The early forms of cheongsam (1)

In the 1920s, an early form of the cheongsam re-emerged that traced its origins back to the gown of Manchu women of the Qing dynasty but also incorporated contemporary fashion elements. Like the Manchu gown, it was cut wide and straight, but it had also been modernised: the skirt was shortened to the calf to reveal the ankles; the sleeves were shortened to elbow or wrist length; and the cuffs, collar and front-flap were adorned with simple bindings or pipings. This style formed the prototype for the modern cheongsam.
These cheongsams adopt a straight, wide cut and sleeves fashioned from the same piece of fabric. This version is shorter than the traditional long gowns worn by Manchu women. The bell-shaped sleeves, meanwhile, were extremely popular at that time. The thin bindings and pipings that spice up the whole design differ in colour from the body of the cheongsam.

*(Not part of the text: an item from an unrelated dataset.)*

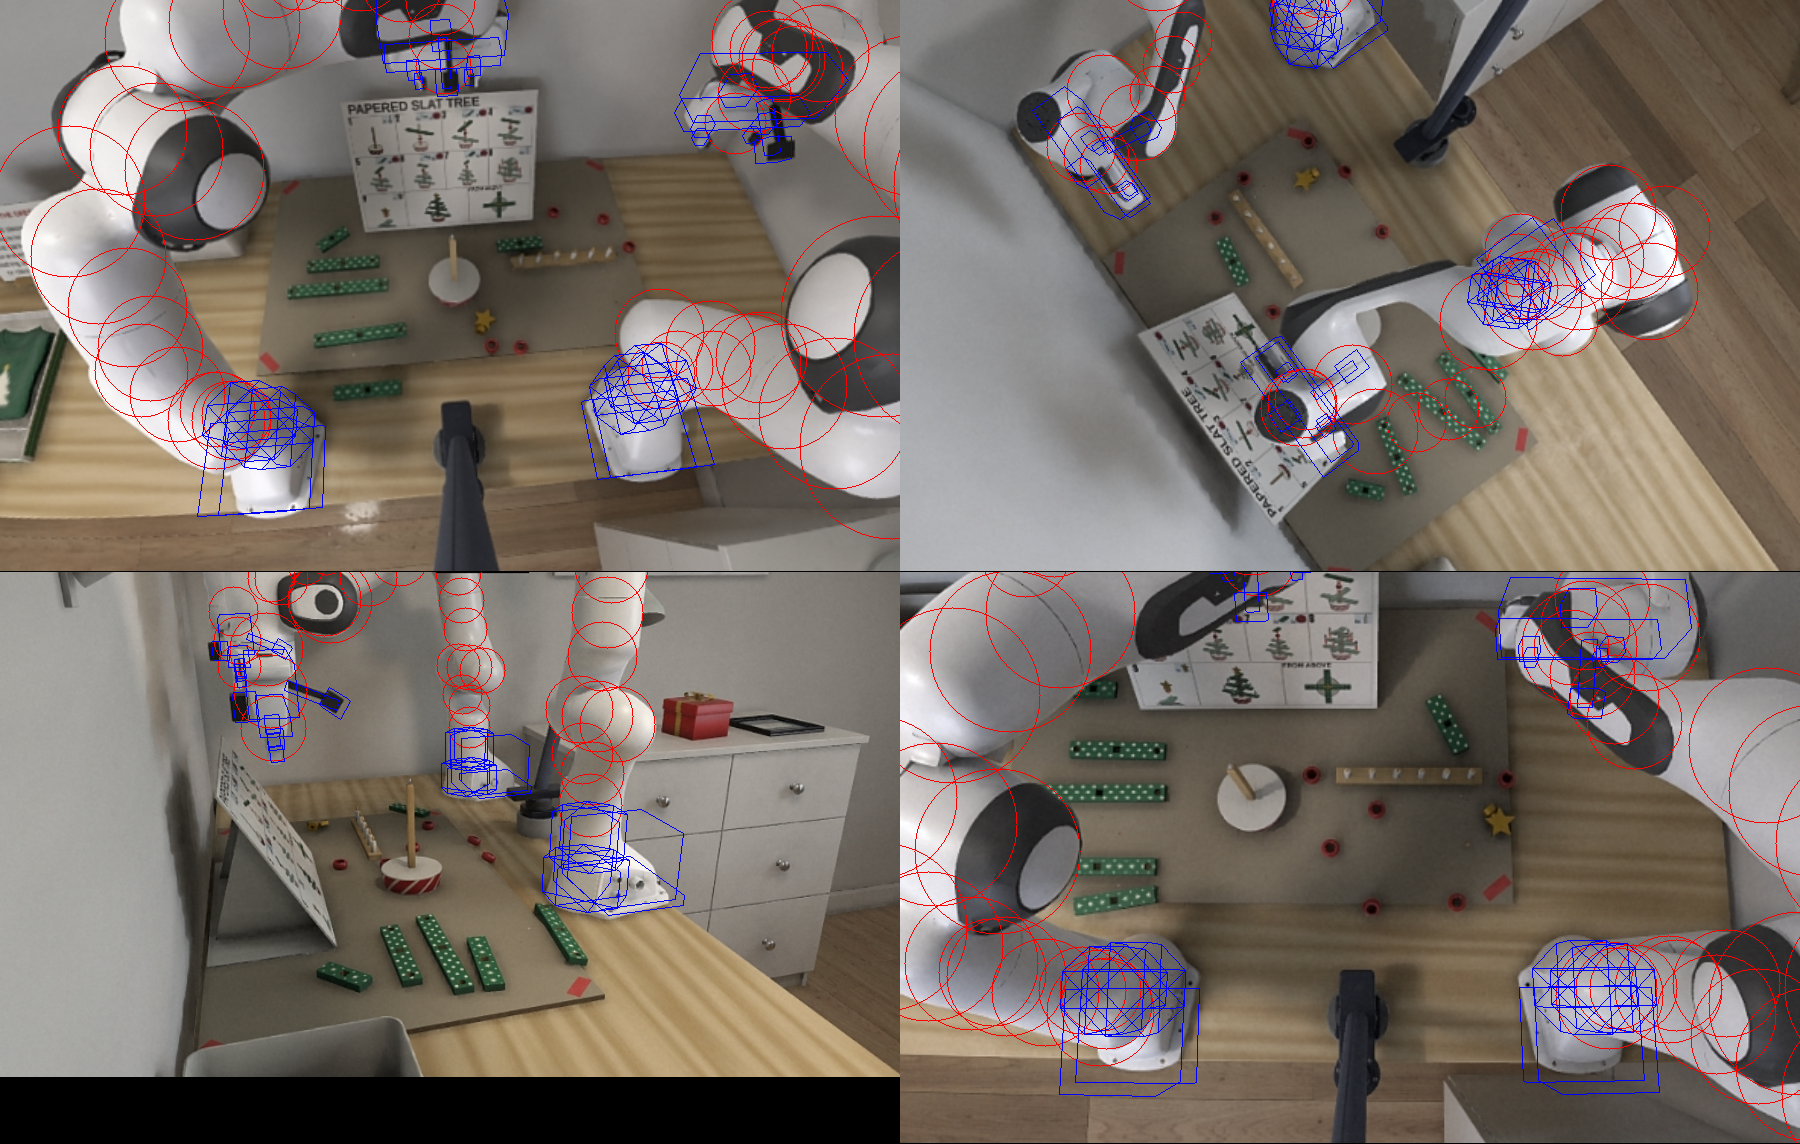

During the early 20th century, fabric bolts were rather narrow due to limitations in weaving technology. Since the bolt was not wide enough to make a full cheongsam with body and sleeves, several pieces of fabric had to be joined together. The seams were usually made at the sleeves or in the centre of the body.

Dark blue sleeveless long majia
1920s
Hong Kong Museum of History collection
The modern cheongsam appeared in the 1920s in the form of the long majia vest. Initially, the majia was worn over a short jacket and came to replace the skirt. Later, it was combined with the jacket and became the modern cheongsam.
This long, straight cut majia demonstrates exquisite craftsmanship by virtue of the concealed stitching along the lining. The design is simple although three types of buttons have been used: the larger flower buttons on the collar and front-flaps, and the knot-shaped buttons and press studs on the right side of the gown.